PSSST! Here’s A Novel SSB Radio Design With Only Seven Transistors

Pete's Simple Seven SSB Transceiver

When [Pete Juliano] sat down to design a sideband transceiver for the 20 Meter (14 MHz) ham radio band, he eschewed the popular circuits that make up so many designs. He forged ahead, building a novel design that he calls Pete’s Simple Seven SSB Transceiver, or PSSST for short.

What makes the PSSST so simple is not only its construction, but the low component count. The same circuit using four 2N2222A’s is used on both transmit and receive. On transmit, an extra three components step in to amplify the microphone input and build output power, which is 2.5-4 Watts, depending on the final output transistor used. The best part is that all of the transistors can be had for under $10 USD! [Pete] shows where radio components such as the RF mixers and the crystal filter can be purchased, saving a new constructor a lot of headaches. The VFO and IF frequencies are both provided by the venerable si5351a with an Arduino at the helm.

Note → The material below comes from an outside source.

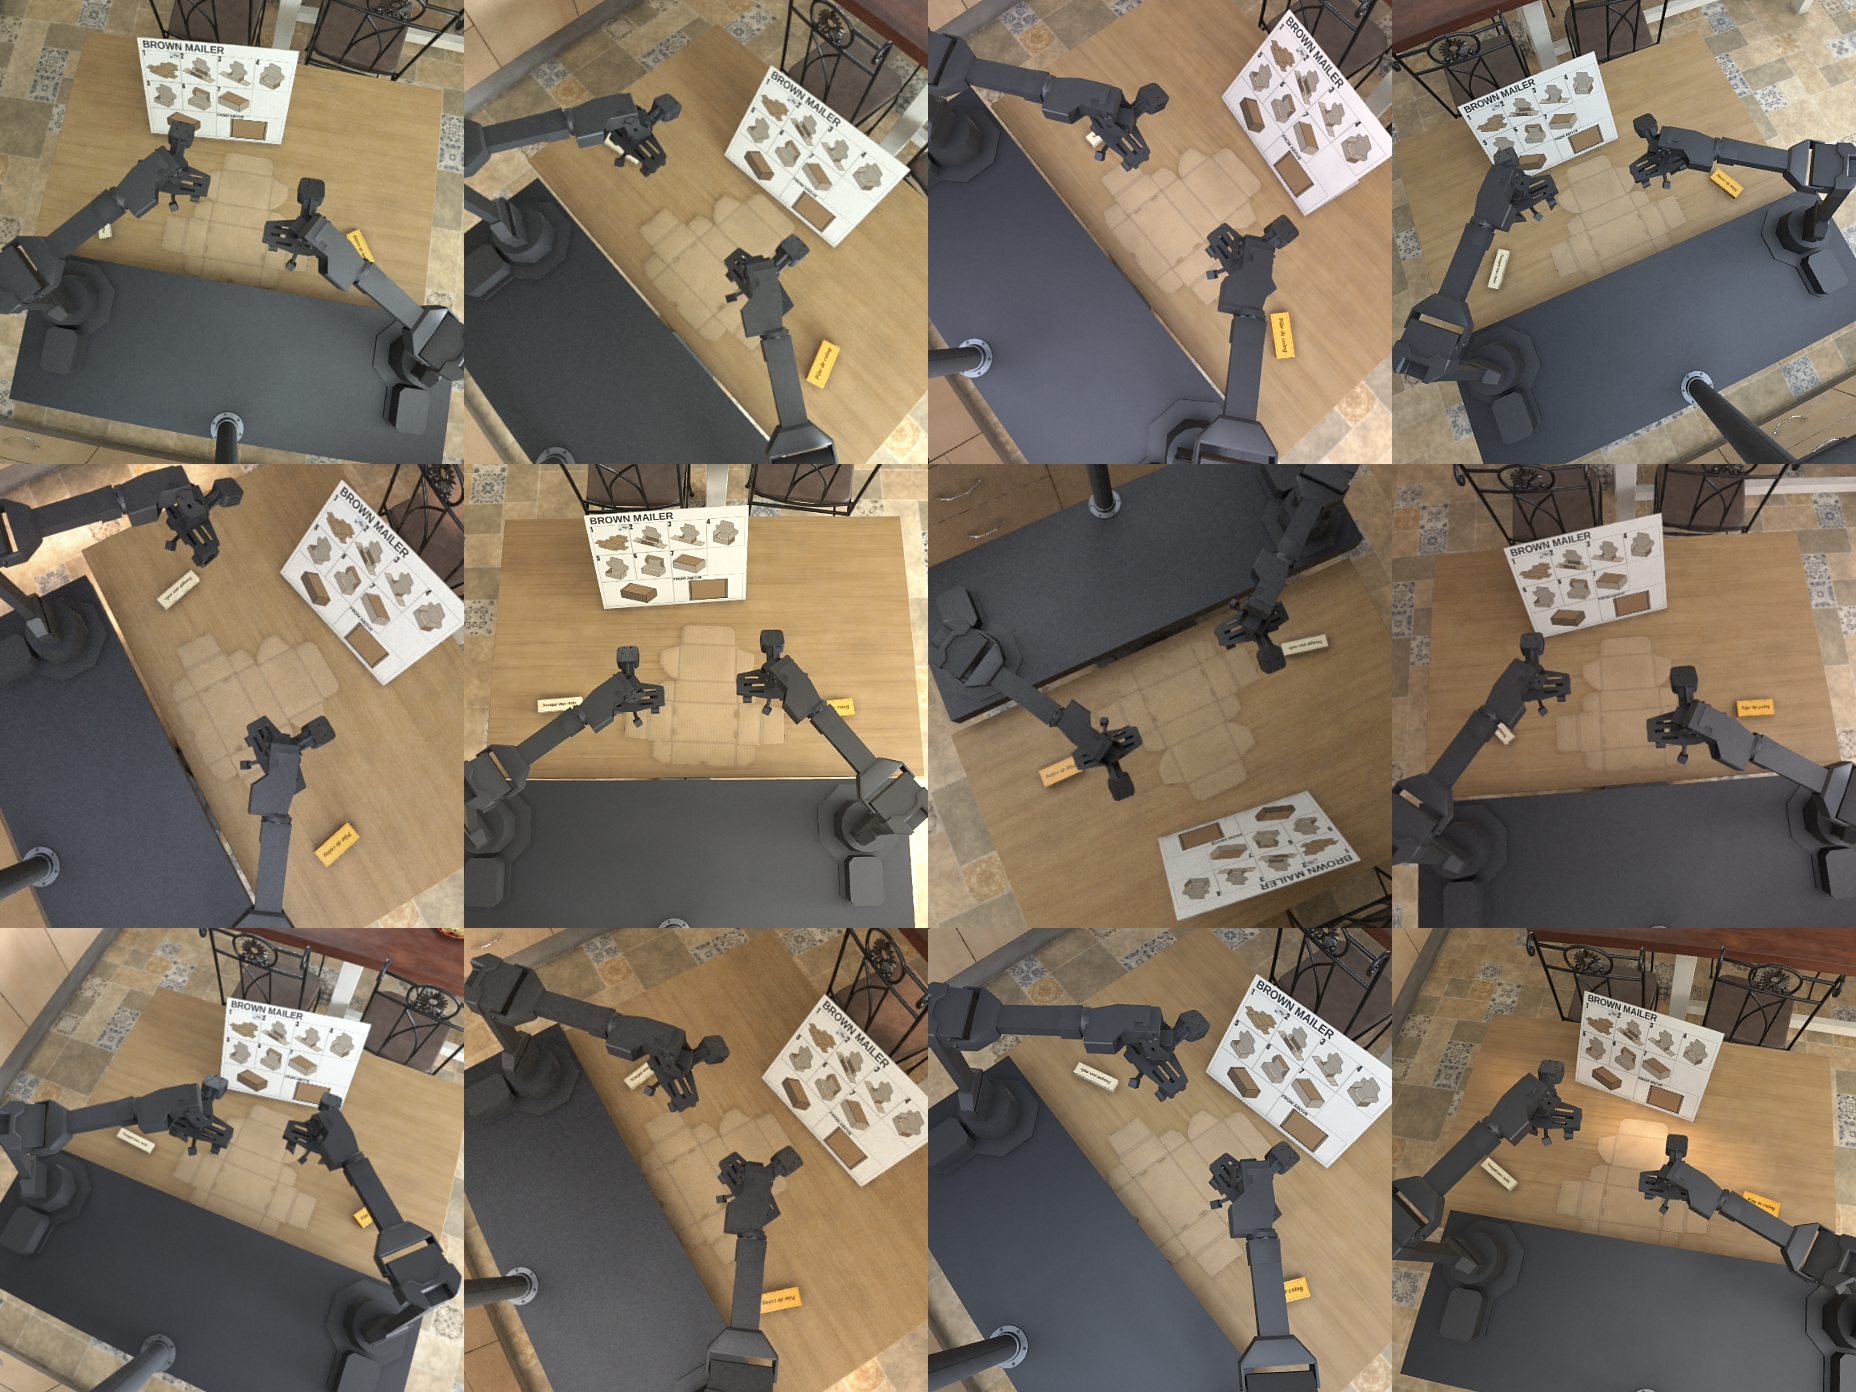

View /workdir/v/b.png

Many simple transceivers are designed to demonstrate a minimum viable radio, with performance not really a goal. On the other hand, the PSSST was modeled stage-by-stage in LTSpice, ensuring great transmit audio and nice receiver performance. Be sure to check out the demonstration below the break!

[Pete] has painstakingly documented the entire project on his website, and the code for the VFO is available by request via email. We appreciate this contribution to the homebrew ham radio community, and we’re sure this will provide many nights of solder smoking enjoyment for radio amateurs around the world.

Thanks to [Nick, G8INE] for the Tip!

41 thoughts on “PSSST! Here’s A Novel SSB Radio Design With Only Seven Transistors

  1. You know, that’s nice and all. RF design is really cool and black magic, but I would really wish it was more accessible.

    Yes, I know that this construction style on copper board is super stable and amateurs have done this since who-know-when. And I know its cool to fling around your call sign. And spending time on website design shows you are superficial.

    But what the heck. Everything of this reeks of old and dusty stuff from a past generation.

    This is cool technology, why not try to make it more accessible?

    1. berb, I’d be intrigued to know how you think it isn’t accessible.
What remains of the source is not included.